Extract Composite

Destination
Symptom

N copies of identical collection-management methods the agent must verify match on every edit. A bug fix in one copy must be ported to all others; the agent has no static guarantee the copies stayed consistent.

Goal

One Composite superclass the agent reads once and trusts thereafter.
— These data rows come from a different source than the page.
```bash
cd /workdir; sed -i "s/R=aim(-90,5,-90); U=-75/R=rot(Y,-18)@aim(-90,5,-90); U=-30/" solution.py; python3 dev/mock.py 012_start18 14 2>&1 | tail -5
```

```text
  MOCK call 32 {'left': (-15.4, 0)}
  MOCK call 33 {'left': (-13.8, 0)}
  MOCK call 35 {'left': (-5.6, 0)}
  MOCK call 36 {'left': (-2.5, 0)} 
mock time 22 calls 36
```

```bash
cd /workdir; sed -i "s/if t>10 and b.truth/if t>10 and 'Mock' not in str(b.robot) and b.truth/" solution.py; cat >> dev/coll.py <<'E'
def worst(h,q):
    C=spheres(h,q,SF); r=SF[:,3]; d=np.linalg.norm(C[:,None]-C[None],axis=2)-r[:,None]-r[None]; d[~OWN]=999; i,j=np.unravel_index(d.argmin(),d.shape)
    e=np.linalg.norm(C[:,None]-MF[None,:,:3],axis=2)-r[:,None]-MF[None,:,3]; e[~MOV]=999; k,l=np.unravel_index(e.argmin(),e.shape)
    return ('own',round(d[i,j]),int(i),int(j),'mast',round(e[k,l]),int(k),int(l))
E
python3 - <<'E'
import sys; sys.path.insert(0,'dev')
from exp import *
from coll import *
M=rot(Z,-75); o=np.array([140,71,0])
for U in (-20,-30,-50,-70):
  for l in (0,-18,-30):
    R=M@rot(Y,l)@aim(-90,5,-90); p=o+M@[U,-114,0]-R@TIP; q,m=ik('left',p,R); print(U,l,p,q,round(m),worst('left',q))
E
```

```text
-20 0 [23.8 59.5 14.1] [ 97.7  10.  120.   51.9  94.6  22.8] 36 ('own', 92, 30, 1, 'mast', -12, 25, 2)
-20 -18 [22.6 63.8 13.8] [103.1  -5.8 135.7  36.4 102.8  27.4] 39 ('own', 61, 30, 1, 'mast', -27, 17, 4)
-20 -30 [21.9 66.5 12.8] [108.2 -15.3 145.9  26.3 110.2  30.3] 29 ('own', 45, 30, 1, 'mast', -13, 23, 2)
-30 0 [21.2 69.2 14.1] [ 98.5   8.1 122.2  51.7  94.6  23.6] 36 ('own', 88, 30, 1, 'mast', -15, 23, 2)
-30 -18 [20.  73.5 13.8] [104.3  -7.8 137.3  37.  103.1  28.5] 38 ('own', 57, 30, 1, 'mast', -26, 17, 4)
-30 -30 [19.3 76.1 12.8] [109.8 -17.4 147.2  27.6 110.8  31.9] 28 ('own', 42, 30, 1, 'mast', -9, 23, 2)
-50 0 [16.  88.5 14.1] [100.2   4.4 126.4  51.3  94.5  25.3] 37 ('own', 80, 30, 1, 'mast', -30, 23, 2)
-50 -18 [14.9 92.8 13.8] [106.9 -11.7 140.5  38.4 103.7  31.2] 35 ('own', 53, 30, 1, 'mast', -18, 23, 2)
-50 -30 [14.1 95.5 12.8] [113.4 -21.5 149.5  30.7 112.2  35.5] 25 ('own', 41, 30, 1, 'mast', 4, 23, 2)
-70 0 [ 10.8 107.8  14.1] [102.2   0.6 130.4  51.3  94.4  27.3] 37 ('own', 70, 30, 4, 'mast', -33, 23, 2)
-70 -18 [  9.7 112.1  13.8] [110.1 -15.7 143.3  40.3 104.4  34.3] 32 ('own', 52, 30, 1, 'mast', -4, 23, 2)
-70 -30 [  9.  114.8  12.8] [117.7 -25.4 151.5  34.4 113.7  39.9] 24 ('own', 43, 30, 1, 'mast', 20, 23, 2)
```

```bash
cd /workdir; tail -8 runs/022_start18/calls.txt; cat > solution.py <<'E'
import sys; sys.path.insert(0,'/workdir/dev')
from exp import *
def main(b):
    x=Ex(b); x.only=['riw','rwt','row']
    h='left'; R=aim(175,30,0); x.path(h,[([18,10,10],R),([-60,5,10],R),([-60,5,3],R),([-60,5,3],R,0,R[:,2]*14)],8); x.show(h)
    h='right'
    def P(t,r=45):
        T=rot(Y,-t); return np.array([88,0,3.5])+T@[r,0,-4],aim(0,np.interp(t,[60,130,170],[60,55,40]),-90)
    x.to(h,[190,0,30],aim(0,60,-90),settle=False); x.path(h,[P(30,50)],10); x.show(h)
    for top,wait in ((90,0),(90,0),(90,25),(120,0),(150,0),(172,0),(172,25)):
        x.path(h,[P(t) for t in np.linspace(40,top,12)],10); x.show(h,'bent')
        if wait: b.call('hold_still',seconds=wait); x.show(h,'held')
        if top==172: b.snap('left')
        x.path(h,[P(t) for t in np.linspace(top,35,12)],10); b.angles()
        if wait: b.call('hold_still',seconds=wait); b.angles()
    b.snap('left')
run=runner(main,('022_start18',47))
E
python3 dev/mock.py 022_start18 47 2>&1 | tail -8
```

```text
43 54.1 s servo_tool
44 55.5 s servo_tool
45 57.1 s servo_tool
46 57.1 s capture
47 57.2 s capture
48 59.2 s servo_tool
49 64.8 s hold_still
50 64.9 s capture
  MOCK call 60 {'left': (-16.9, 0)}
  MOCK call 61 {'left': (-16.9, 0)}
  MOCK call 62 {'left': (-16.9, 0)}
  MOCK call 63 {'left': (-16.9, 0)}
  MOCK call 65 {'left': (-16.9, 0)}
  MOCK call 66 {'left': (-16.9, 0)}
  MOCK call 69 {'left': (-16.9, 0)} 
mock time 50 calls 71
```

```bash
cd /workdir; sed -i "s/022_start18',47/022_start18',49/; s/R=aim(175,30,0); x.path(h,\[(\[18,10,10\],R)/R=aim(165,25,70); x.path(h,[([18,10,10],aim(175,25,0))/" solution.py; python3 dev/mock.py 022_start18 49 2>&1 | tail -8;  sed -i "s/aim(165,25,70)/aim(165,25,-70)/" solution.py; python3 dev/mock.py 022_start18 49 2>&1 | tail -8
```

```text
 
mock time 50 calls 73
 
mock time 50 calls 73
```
Sibling classes are short enough to load entirely in context; the agent verifies only the distinctive surface.

Before the refactoring

// Two sibling classes each carry the same line-item collection logic.
class Order {
constructor(customer) {
this.customer = customer;
this.lineItems = [];
}
addLineItem(item) { this.lineItems.push(item); }
removeLineItem(item) {
const index = this.lineItems.indexOf(item);
if (index >= 0) this.lineItems.splice(index, 1);
}
total() { return this.lineItems.reduce((sum, i) => sum + i.amount, 0); }
ship() { /* Order-specific */ }
}
class Invoice {
constructor(customer, dueDate) {
this.customer = customer;
this.dueDate = dueDate;
this.lineItems = [];
}
addLineItem(item) { this.lineItems.push(item); }
removeLineItem(item) {
const index = this.lineItems.indexOf(item);
if (index >= 0) this.lineItems.splice(index, 1);
}
total() { return this.lineItems.reduce((sum, i) => sum + i.amount, 0); }
markPaid() { /* Invoice-specific */ }
}

After the refactoring

// Collection management lives once in a Composite superclass.
class LineItemContainer {
constructor(customer) {
this.customer = customer;
this.lineItems = [];
}
addLineItem(item) { this.lineItems.push(item); }
removeLineItem(item) {
const index = this.lineItems.indexOf(item);
if (index >= 0) this.lineItems.splice(index, 1);
}
total() { return this.lineItems.reduce((sum, i) => sum + i.amount, 0); }
}
class Order extends LineItemContainer {
ship() { /* Order-specific */ }
}
class Invoice extends LineItemContainer {
constructor(customer, dueDate) {
super(customer);
this.dueDate = dueDate;
}
markPaid() { /* Invoice-specific */ }
}
Example source: Illustrative example written for this site, adapted from Kerievsky's pattern description in Refactoring to Patterns (Addison-Wesley, 2004), chapter 6. The book's Java example pulled tax-calculation collection logic up to a Composite superclass; this JavaScript version uses line-item collections, same pattern shape.
Pressure

Duplicated collection logic across N siblings × M methods = N×M cells the agent must hold to verify consistency. The agent's edit budget on a single collection-method change is N times what it would be with the Composite in place.

Tradeoff

Inheritance hides behaviour in the superclass that callers may not know to look for; the agent must traverse the class hierarchy to know what a sibling can do. Method resolution order issues complicate static reasoning when subclasses override partial behaviours.

Relief

Collection-handling logic lives at the Composite class at one file; sibling classes hold only their leaf-specific work; tests against the Composite cover the tree-walking logic without per-sibling duplication of the same setup.

Trap

A bloated Composite forces the agent to load a large superclass before reading any sibling. If sibling behaviours diverge later, the agent must constantly cross-check superclass methods against per-sibling overrides — context cost migrates from duplication to inheritance traversal.